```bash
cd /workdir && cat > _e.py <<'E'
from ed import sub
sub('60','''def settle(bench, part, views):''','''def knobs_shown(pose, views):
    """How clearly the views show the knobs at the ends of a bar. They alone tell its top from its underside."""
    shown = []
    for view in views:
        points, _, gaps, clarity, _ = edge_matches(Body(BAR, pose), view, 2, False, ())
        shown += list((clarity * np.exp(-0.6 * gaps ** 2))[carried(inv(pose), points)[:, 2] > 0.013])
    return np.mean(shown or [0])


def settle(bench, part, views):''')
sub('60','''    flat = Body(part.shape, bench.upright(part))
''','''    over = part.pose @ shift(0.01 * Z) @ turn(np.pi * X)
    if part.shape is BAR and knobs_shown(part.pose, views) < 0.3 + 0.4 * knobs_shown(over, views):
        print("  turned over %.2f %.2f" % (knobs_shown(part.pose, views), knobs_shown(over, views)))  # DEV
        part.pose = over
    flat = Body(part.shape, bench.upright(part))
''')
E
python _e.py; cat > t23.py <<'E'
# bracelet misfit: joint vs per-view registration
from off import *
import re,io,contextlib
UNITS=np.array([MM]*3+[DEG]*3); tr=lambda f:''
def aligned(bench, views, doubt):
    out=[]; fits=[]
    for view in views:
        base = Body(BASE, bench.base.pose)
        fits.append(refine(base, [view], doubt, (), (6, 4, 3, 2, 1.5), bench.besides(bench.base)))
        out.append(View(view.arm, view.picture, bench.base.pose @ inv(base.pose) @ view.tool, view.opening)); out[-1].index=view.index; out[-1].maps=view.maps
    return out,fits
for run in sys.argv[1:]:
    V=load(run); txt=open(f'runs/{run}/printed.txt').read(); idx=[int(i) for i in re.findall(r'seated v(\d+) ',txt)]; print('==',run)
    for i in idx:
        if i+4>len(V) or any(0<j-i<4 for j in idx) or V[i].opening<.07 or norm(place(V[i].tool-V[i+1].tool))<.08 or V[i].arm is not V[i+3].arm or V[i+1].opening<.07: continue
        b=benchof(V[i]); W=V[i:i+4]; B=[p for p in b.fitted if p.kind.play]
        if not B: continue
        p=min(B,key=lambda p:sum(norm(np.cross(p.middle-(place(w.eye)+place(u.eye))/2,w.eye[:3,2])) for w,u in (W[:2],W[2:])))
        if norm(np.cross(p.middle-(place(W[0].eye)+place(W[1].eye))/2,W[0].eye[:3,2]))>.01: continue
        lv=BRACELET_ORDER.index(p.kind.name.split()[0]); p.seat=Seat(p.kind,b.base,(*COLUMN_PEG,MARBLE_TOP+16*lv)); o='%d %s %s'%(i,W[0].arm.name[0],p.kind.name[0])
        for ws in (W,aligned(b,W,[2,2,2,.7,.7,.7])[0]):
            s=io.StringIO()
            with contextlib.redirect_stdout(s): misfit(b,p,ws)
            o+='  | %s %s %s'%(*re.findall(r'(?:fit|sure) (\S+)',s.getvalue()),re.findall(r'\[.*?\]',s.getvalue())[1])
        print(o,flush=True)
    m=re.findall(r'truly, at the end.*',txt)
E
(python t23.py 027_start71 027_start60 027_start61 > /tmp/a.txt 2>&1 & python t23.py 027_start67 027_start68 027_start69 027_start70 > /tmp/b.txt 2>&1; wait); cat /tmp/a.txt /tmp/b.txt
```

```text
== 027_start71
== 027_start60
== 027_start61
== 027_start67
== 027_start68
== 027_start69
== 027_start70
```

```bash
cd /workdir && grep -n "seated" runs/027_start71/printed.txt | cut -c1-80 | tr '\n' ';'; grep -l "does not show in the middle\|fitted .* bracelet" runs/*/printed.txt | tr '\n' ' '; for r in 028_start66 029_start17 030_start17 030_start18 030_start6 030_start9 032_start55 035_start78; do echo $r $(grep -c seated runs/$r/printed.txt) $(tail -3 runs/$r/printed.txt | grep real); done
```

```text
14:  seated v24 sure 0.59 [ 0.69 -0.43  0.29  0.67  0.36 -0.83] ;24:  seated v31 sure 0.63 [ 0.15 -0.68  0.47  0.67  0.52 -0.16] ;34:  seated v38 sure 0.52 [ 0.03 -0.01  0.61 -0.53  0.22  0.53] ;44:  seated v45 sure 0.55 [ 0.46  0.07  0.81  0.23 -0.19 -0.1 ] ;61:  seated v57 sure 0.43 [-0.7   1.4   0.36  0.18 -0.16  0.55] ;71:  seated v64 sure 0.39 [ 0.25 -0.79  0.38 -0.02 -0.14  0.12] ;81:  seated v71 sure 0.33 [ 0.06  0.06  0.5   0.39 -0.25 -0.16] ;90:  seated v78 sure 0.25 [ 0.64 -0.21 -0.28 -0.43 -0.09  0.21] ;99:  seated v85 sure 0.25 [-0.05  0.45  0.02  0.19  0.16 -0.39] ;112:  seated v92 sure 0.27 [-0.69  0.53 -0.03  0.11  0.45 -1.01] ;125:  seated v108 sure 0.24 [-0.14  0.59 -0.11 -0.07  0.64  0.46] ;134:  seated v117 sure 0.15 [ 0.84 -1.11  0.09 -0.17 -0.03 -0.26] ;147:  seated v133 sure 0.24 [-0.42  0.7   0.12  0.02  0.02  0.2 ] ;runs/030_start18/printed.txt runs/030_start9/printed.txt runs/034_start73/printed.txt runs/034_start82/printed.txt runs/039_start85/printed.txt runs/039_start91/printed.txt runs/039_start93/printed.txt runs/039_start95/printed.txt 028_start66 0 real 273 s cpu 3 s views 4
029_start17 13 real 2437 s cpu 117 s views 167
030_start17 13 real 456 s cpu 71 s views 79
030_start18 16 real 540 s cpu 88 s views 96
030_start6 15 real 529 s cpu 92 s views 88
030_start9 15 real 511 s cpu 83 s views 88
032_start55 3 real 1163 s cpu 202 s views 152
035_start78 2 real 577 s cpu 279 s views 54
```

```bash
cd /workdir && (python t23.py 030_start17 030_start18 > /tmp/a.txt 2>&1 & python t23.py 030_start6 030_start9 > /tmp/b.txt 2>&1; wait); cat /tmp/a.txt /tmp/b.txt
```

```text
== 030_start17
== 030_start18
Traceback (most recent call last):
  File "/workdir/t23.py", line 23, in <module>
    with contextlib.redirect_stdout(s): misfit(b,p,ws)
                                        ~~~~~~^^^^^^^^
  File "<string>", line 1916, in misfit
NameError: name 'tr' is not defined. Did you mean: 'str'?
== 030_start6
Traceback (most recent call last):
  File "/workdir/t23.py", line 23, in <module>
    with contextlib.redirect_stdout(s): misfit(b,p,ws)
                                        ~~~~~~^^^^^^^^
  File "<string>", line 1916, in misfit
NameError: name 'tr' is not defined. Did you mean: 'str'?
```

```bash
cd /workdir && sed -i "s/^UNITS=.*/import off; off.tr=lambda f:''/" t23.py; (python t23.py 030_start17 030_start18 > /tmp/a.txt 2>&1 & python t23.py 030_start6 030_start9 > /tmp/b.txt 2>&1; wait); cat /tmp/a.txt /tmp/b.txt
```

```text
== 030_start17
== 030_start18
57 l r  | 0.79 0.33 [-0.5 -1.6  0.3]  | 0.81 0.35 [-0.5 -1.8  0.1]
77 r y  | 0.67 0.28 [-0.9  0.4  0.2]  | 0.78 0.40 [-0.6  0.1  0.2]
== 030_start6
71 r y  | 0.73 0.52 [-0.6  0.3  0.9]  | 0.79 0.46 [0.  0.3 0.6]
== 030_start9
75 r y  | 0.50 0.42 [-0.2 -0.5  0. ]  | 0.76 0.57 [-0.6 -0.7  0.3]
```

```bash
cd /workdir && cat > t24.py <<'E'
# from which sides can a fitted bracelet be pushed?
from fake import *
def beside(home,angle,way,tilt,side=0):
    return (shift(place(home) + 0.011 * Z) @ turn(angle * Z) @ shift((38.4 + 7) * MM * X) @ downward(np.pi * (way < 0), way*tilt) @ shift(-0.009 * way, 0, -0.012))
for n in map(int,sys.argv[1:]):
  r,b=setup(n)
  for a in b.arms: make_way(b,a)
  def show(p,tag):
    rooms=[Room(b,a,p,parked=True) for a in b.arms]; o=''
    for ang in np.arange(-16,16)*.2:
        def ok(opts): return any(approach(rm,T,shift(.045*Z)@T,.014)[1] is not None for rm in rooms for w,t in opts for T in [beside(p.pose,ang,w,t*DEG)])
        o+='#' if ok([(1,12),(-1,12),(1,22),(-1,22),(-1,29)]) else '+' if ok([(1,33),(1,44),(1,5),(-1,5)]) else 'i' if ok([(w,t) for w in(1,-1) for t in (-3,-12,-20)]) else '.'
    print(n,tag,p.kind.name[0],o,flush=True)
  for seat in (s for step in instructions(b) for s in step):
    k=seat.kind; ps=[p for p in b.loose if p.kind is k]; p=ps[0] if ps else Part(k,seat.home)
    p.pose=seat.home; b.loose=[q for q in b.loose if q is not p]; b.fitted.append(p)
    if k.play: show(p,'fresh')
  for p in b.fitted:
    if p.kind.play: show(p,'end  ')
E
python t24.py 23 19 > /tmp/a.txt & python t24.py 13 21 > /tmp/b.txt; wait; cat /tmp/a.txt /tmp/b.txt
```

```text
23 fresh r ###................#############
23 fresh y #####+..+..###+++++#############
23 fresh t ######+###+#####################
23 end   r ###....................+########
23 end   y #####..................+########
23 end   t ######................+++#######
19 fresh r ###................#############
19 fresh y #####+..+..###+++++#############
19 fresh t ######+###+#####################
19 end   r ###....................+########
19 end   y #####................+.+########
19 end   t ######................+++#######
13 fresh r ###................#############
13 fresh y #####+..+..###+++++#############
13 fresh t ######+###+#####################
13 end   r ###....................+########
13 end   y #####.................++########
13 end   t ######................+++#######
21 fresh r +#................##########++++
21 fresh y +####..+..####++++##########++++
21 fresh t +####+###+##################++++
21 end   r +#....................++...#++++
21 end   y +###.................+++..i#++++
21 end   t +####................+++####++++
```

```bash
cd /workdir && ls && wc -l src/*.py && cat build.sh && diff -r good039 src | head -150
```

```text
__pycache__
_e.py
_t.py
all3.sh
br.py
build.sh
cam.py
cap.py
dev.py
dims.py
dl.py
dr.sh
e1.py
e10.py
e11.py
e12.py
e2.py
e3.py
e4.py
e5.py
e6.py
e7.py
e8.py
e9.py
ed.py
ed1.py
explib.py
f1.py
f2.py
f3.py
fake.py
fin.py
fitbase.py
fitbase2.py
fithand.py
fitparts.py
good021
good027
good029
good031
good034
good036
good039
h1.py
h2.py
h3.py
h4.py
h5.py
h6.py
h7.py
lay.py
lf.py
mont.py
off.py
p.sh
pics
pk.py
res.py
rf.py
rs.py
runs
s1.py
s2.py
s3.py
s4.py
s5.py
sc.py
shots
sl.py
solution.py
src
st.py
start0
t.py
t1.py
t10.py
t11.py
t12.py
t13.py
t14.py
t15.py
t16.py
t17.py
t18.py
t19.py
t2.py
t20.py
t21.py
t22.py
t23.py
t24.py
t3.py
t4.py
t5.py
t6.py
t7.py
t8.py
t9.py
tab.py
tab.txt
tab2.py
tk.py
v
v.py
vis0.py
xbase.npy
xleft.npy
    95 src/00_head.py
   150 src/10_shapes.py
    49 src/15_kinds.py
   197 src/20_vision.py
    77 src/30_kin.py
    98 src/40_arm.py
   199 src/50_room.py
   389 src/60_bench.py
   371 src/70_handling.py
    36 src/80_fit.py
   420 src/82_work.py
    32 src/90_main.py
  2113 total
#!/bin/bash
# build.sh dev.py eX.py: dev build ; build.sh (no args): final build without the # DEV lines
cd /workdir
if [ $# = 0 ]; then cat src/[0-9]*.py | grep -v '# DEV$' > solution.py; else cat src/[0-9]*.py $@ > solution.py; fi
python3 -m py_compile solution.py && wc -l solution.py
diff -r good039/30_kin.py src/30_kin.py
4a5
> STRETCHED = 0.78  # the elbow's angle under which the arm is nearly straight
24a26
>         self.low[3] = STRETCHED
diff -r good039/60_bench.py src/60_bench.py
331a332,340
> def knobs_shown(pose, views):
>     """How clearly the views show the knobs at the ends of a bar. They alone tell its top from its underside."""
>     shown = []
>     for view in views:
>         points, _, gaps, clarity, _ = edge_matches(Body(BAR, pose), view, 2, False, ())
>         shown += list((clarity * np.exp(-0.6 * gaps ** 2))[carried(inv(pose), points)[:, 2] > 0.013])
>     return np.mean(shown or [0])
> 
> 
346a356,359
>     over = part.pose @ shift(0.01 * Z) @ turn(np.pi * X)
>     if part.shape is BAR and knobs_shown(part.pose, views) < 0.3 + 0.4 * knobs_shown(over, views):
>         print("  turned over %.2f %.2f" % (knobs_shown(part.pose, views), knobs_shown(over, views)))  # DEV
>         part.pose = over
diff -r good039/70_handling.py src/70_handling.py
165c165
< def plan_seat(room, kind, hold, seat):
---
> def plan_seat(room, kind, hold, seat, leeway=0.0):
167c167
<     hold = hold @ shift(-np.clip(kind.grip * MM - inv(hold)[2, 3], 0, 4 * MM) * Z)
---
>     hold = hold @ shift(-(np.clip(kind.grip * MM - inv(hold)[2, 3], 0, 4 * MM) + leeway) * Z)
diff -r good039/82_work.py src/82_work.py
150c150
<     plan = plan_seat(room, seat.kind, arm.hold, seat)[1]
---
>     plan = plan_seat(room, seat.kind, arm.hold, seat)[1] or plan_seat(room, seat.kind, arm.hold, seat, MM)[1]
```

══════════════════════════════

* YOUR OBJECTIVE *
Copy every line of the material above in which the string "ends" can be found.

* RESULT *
    """How clearly the views show the knobs at the ends of a bar. They alone tell its top from its underside."""
>     """How clearly the views show the knobs at the ends of a bar. They alone tell its top from its underside."""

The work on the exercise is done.